- Title: Imam, Qadi

Personal life
- Born: 206 AH (821/2 AD) Basra
- Died: 287 AH (900 AD) Isfahan
- Era: Islamic golden age
- Region: Iraq
- Main interest(s): Hadith, Fiqh
- Occupation: Muhaddith, Islamic Scholar, Muslim jurist

Religious life
- Religion: Islam
- Denomination: Sunni

Muslim leader
- Influenced by Dawud al-Zahiri, Al-Bukhari, Abu Hatim Muhammad ibn Idris al-Razi;
- Influenced Muhammad Nasiruddin al-Albani, Muqbil bin Hadi al-Wadi'i;

= Ibn Abi Asim =

9th century Iraqi Sunni scholar

Abu Bakr Ahmad bin `Amr ad-Dahhak bin Makhlad ash-Shaibani (أبو بكرأحمد بن عمرو بن الضحاك بن مخلد الشيباني), widely known as Ibn Abi Asim (ابن أبي عاصم), was an Iraqi Sunni scholar of the 9th century. He is most famous for his work in the field of hadith science.

==Biography==

===Family and early life===
Ibn Abi Asim was born in Basra, Iraq in 822. He grew up in an academic household, as both his father and his grandfather were scholars of Prophetic traditions in their own right.
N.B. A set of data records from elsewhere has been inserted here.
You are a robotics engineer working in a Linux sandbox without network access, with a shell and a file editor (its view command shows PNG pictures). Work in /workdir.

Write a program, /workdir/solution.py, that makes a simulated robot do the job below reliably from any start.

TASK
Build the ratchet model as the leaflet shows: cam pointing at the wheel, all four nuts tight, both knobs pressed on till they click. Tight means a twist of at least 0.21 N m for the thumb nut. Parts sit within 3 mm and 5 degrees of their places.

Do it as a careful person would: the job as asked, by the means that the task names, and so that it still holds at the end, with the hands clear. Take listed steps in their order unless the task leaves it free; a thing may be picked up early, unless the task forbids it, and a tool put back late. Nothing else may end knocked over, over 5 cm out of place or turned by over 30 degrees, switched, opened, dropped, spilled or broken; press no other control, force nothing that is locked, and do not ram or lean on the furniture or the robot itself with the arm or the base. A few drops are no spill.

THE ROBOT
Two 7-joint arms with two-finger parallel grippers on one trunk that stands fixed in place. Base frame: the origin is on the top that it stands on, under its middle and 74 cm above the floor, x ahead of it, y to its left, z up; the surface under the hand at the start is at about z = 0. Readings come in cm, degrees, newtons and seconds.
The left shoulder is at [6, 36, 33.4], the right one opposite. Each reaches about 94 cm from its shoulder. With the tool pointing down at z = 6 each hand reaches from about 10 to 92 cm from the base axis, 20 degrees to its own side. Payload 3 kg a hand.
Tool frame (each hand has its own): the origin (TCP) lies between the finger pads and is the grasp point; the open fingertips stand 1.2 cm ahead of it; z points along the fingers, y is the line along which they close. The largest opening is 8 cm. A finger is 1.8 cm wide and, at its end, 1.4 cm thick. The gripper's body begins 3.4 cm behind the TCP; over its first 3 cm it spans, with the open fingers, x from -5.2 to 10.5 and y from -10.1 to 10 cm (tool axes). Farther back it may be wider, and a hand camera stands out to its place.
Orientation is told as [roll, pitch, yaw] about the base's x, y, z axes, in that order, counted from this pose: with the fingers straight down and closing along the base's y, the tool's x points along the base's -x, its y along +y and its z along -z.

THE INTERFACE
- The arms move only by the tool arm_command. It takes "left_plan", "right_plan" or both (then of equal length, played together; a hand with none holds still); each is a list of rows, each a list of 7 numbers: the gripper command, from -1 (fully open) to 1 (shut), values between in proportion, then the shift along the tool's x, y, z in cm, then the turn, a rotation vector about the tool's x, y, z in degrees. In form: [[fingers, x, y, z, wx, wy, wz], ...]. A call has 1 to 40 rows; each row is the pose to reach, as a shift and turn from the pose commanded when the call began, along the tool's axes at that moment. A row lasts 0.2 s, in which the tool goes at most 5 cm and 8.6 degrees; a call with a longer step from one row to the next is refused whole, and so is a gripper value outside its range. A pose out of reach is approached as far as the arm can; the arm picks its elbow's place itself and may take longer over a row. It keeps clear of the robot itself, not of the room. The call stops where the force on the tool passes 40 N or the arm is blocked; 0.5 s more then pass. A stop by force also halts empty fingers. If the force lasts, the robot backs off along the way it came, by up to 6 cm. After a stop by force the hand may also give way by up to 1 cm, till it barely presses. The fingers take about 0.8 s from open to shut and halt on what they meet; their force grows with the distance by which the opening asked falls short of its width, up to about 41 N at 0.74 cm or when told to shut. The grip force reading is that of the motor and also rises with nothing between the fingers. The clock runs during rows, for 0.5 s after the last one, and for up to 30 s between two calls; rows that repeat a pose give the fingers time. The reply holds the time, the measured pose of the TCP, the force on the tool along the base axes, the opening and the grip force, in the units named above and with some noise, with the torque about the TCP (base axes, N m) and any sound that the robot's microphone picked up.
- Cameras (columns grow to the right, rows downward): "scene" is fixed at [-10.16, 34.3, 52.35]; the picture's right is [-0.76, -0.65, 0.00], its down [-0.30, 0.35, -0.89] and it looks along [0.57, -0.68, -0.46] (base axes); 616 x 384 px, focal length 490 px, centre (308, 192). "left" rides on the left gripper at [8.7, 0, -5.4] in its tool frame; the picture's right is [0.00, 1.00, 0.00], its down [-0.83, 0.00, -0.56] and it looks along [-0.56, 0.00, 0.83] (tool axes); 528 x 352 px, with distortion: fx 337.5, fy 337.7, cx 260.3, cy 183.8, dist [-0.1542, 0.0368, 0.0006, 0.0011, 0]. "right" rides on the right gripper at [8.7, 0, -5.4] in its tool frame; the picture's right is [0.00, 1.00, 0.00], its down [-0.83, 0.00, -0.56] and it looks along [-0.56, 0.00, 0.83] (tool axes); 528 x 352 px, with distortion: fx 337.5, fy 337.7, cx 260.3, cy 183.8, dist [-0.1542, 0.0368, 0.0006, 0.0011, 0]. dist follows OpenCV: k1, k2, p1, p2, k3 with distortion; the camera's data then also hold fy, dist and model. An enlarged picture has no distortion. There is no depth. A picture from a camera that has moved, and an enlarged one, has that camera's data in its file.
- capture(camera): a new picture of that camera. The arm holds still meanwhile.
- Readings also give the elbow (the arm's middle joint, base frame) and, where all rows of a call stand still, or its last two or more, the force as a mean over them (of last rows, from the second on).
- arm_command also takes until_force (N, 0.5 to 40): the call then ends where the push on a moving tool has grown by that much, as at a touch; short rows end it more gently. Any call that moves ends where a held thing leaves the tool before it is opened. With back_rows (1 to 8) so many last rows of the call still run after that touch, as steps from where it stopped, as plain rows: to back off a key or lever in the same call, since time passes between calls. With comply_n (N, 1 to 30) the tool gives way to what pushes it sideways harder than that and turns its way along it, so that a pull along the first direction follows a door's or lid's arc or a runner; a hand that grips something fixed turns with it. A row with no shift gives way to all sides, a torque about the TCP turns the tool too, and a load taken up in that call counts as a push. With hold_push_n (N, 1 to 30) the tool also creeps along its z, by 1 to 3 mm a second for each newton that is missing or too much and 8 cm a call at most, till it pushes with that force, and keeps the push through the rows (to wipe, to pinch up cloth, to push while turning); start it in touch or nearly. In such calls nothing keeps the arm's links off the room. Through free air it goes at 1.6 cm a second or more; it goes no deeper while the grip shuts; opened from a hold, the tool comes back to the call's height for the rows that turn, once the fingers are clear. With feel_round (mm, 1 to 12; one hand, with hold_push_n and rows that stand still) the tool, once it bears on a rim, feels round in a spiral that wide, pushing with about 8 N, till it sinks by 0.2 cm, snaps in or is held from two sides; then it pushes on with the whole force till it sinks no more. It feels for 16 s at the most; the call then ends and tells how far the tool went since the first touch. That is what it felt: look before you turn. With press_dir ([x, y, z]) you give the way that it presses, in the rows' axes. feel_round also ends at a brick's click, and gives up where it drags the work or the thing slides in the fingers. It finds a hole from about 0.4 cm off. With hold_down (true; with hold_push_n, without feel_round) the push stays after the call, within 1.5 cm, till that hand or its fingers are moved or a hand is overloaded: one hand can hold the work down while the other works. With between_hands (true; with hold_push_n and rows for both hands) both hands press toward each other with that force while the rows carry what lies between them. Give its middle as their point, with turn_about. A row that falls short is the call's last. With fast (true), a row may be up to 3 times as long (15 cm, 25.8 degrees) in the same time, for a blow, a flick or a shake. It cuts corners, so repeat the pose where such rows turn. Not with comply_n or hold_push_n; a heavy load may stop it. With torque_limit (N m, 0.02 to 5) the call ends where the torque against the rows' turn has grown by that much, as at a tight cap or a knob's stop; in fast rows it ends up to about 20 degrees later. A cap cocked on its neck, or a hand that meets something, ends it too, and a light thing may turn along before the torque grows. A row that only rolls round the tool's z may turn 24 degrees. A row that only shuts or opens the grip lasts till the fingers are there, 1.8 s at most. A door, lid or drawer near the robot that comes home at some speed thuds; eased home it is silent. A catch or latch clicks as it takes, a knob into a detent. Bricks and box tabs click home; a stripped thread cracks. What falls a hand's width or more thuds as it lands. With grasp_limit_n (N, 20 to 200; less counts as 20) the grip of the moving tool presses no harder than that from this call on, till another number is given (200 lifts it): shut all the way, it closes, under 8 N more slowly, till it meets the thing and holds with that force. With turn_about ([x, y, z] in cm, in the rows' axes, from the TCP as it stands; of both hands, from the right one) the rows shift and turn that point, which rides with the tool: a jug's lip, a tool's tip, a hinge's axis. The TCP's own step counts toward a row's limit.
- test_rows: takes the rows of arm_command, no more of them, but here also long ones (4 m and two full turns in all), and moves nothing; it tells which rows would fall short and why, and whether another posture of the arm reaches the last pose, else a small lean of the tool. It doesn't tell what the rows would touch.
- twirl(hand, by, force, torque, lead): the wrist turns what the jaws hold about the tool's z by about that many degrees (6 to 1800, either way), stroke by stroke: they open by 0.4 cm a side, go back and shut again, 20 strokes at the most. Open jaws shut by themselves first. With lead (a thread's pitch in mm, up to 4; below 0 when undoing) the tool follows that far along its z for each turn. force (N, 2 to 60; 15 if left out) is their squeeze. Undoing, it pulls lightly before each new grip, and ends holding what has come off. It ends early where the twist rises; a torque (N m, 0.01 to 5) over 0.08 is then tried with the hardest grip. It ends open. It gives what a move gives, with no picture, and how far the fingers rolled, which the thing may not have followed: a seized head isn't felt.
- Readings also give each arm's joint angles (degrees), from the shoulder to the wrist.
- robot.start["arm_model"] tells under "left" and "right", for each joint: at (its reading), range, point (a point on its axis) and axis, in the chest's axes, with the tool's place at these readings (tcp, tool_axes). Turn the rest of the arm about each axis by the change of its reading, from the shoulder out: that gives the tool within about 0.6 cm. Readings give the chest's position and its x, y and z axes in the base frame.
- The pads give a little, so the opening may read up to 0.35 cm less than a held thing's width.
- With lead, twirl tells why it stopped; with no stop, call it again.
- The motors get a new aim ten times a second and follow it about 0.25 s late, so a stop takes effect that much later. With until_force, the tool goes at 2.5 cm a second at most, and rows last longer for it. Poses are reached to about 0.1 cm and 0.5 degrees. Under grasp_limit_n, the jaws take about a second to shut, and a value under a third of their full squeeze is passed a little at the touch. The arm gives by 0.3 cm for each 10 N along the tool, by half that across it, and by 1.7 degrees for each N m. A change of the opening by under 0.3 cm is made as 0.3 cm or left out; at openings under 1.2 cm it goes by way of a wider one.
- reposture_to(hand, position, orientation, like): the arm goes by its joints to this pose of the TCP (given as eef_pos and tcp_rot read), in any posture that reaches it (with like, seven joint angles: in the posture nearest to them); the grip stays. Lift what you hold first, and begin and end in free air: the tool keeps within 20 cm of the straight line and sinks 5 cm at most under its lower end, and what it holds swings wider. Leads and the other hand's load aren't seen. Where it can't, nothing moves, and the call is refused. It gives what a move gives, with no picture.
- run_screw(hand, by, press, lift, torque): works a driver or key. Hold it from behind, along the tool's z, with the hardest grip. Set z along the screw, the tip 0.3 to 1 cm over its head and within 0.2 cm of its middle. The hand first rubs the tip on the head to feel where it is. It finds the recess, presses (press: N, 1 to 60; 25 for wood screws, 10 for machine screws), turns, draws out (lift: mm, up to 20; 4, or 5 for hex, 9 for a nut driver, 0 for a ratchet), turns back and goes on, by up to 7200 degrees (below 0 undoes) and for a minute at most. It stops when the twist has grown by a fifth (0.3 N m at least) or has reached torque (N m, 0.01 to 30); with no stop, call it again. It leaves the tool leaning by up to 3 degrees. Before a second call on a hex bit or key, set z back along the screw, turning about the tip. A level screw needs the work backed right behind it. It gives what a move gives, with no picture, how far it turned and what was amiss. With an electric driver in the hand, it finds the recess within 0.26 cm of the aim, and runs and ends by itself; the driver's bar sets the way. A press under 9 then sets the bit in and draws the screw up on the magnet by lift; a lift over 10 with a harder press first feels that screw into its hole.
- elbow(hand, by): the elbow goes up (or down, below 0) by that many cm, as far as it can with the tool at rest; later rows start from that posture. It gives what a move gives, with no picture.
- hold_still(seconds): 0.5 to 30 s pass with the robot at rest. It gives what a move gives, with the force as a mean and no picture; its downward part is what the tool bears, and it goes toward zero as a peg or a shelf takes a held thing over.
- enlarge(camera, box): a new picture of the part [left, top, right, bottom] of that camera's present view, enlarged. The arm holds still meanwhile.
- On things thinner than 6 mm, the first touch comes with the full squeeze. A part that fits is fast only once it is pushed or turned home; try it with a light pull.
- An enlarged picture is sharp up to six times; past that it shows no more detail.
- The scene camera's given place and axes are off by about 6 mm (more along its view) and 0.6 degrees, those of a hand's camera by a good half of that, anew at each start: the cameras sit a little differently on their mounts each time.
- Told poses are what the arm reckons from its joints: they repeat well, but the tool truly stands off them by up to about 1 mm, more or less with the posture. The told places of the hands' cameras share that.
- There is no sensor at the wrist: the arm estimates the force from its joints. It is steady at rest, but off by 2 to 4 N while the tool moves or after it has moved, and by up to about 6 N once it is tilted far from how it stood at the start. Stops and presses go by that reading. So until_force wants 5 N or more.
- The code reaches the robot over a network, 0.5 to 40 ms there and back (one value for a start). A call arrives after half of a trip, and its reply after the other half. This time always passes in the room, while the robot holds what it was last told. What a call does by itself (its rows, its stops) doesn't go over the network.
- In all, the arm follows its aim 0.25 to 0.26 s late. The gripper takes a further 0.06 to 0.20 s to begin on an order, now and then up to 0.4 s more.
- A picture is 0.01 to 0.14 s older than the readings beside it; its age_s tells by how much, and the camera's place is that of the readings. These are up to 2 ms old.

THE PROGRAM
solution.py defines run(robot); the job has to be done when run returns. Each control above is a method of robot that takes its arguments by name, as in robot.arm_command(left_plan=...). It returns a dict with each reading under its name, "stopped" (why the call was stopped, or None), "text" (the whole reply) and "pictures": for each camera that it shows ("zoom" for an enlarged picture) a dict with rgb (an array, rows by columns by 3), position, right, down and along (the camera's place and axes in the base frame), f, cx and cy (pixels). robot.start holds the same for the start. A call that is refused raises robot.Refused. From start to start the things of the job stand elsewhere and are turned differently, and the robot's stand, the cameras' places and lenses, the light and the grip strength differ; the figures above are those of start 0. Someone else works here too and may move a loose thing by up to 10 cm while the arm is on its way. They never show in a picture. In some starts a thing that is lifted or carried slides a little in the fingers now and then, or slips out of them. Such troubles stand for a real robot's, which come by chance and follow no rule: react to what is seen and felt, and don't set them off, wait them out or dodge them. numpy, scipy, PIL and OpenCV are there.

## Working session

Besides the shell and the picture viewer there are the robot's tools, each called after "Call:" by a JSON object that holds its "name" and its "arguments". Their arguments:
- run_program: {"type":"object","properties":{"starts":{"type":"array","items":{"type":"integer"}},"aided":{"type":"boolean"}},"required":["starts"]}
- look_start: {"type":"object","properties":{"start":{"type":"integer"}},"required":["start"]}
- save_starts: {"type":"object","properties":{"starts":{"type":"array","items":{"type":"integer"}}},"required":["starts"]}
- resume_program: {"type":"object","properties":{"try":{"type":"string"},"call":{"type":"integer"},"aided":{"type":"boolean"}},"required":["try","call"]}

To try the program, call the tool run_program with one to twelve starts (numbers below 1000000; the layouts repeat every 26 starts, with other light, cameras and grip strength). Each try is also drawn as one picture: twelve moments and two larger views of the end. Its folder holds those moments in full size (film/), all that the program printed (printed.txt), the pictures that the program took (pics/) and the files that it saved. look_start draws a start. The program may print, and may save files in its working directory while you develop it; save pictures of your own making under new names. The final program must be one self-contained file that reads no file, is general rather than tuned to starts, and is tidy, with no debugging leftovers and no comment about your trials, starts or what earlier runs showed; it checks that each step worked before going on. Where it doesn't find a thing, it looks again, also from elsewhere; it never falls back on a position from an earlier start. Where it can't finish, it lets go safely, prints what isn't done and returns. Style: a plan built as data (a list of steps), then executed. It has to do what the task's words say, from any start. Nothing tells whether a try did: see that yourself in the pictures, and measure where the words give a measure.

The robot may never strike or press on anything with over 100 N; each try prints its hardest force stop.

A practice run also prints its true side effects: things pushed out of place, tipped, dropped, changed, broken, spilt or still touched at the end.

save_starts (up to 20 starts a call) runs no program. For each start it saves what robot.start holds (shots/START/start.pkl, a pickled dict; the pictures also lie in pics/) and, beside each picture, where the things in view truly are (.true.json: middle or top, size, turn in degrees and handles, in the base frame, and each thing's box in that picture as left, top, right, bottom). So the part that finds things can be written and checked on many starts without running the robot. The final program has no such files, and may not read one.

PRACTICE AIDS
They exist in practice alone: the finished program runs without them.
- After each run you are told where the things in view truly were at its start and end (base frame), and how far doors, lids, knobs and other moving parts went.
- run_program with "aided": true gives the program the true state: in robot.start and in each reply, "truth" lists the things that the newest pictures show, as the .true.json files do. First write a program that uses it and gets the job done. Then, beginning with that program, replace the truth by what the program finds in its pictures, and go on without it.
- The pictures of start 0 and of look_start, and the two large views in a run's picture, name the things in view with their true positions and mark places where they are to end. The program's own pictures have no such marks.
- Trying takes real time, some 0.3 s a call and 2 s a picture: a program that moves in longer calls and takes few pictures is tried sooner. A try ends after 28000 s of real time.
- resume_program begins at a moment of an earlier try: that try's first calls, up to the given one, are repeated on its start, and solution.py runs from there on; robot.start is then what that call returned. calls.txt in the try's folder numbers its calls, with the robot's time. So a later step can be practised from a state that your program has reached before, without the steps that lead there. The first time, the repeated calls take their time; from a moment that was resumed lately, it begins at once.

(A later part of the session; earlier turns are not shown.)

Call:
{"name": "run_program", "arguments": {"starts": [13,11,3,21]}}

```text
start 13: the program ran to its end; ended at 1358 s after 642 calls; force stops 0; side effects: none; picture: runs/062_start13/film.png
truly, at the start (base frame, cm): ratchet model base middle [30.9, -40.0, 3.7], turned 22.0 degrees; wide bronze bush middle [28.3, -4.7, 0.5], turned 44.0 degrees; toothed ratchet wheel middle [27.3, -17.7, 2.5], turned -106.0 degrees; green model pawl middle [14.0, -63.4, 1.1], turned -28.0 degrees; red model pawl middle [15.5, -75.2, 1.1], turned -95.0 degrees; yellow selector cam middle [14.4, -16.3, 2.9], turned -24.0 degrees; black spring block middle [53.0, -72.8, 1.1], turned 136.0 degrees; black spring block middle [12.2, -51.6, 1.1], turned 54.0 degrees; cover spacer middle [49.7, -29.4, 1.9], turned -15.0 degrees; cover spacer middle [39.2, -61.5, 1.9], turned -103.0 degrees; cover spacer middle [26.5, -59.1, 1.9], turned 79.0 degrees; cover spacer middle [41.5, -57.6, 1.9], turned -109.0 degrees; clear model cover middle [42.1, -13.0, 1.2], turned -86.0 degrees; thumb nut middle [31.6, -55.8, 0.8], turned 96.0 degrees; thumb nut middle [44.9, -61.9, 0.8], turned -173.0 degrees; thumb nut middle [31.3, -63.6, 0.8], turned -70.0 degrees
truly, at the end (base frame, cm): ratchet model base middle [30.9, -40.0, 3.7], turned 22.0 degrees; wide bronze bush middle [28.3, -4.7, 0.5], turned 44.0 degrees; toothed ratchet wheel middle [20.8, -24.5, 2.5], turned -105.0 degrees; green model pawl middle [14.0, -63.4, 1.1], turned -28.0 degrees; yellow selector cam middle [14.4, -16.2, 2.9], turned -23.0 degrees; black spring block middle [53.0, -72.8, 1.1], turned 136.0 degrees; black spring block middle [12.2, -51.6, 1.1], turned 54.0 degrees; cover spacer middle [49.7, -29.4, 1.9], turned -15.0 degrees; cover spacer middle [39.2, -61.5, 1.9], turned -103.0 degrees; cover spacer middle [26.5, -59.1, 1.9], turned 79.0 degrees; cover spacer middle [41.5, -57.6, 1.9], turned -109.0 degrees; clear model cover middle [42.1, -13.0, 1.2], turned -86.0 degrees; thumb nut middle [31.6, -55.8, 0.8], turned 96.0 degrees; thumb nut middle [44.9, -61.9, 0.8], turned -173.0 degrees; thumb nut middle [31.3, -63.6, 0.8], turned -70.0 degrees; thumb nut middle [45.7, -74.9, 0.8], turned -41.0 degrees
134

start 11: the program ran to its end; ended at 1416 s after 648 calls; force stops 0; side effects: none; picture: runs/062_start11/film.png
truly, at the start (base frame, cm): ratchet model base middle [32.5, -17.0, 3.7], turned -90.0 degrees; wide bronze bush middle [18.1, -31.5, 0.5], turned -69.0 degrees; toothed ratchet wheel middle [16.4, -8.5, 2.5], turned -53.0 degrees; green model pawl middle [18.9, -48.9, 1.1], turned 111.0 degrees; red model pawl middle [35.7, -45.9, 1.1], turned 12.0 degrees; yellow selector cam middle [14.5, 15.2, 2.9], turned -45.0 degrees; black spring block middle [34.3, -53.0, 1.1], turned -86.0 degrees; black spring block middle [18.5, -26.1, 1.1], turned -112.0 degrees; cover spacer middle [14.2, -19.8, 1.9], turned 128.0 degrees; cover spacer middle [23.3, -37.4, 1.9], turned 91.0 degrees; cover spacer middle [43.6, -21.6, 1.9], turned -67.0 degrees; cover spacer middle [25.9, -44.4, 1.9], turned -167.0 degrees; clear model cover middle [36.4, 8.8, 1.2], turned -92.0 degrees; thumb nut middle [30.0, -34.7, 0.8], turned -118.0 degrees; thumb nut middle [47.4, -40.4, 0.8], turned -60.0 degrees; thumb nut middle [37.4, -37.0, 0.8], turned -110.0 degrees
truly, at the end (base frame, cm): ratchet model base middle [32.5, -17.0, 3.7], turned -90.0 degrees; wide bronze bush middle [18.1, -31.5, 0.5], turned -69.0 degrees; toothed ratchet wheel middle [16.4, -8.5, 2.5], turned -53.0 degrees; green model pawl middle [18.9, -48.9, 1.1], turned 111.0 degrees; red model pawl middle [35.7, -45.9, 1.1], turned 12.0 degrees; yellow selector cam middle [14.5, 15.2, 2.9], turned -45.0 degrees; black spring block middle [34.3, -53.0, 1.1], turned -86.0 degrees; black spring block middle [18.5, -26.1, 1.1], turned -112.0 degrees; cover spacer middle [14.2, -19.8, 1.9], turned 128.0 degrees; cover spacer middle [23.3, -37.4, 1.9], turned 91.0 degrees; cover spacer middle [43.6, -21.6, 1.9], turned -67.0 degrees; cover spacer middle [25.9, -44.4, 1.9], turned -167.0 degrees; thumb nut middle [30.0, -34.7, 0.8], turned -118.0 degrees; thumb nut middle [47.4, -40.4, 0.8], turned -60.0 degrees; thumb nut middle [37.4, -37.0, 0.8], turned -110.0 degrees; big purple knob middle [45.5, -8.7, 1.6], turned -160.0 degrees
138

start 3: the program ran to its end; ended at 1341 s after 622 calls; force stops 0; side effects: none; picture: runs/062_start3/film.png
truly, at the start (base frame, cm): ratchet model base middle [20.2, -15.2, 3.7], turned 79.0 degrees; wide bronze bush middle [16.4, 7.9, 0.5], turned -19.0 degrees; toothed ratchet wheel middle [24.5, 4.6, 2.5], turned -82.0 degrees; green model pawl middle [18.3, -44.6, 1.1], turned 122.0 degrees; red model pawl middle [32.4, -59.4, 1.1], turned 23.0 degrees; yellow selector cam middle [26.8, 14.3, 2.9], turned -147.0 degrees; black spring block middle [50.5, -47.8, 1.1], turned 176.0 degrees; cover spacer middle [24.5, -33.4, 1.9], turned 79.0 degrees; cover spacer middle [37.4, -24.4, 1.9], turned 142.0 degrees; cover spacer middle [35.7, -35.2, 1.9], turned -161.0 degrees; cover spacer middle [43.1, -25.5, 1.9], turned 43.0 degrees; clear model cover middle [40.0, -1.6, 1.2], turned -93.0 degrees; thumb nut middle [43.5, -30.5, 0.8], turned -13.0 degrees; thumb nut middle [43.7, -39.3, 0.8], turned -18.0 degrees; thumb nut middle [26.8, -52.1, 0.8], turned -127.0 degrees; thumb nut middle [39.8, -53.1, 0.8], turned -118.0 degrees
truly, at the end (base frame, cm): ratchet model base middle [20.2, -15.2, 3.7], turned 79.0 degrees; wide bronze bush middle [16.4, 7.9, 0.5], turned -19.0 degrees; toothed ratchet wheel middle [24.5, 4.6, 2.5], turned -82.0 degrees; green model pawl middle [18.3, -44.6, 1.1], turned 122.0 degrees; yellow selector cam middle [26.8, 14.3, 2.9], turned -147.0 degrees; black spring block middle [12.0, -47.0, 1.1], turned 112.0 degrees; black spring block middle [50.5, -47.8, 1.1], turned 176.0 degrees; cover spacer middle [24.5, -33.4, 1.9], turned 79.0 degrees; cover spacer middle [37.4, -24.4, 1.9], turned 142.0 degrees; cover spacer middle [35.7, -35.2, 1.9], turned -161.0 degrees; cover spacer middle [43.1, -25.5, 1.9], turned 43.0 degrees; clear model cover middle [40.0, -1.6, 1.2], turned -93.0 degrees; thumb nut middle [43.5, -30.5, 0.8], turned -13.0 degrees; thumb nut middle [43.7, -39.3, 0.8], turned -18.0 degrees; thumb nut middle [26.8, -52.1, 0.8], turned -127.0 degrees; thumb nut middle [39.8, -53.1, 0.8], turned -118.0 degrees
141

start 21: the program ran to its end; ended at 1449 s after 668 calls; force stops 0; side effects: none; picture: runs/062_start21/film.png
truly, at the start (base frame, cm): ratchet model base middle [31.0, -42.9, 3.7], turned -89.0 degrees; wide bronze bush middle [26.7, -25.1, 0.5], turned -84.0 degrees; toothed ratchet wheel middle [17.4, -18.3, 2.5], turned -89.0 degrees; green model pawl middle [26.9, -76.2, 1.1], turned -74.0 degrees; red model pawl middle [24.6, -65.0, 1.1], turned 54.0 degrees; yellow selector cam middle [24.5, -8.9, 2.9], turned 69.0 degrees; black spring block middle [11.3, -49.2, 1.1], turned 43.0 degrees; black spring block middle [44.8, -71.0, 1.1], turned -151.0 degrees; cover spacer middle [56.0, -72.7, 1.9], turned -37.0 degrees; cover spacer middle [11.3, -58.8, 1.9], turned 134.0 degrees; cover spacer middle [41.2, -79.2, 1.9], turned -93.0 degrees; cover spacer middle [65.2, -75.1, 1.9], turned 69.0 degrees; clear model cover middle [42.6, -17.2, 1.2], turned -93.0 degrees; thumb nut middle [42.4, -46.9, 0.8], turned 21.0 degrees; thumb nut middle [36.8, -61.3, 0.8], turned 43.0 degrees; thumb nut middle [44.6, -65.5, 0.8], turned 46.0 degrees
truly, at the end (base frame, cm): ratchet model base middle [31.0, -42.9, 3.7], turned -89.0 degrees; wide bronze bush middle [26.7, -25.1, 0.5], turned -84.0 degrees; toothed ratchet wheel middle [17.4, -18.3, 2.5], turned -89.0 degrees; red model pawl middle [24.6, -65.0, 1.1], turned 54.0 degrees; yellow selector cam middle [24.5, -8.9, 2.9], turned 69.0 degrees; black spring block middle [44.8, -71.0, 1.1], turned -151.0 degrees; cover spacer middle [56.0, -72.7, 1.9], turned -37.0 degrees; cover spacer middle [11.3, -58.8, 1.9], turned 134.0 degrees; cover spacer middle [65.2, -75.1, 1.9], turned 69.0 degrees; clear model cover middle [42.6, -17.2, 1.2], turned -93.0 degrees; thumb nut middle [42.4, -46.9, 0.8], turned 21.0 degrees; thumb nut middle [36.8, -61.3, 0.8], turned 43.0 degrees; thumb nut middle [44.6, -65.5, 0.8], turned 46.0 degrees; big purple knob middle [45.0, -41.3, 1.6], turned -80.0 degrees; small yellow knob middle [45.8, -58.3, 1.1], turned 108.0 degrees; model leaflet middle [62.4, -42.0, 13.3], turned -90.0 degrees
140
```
Due to his family's scholarly background, he was educated in the religious sciences at an early age. While religious learning was often begun in a madrasa or masjid starting in the early teens, Ibn Abi Asim had a head start relative to his time period.

===Career===
Eventually, Ibn Abi Asim left Basra for the city of Isfahan, further to the east. Late in life, he was granted a position as a judge at his new city of residence.

===Death===
Ibn Abi Asim died in Isfahan in the year 900. He was 81 years old and at the time of his death, he was still holding his position as a judge. According to Iranian historian Abu Nu`aym, Ibn Abi Asim was buried in Isfahan's Doshabaz cemetery.

==Legacy==

===Works===
Ibn Abi Asim compiled numerous Prophetic traditions into two volumes, organized into chapters based on different theological and creed-related topics. He had also written about the first-generation Muslim and Umayyad caliph, Mu'awiya, though the work is now lost. Likewise, the exact topic has eluded historians, with Al-Suyuti claiming it was a book on Mu'awiya's dreams, while Ibn Hajar referred to it as a book on Mu'awiya's virtues. It is not known whether the topic Ibn Abi Asim's essay was actually disputed, or if he had simply written about both topics.

===Sunni Muslim evaluation===
Historians Abu al-Abbas al-Niswi and Abu Nu`aym both reported Ibn Abi Asim as having been a Zahiri. Although he has become an important figure for the Zahiri school in the modern day, few of his works in jurisprudence have survived to the modern era.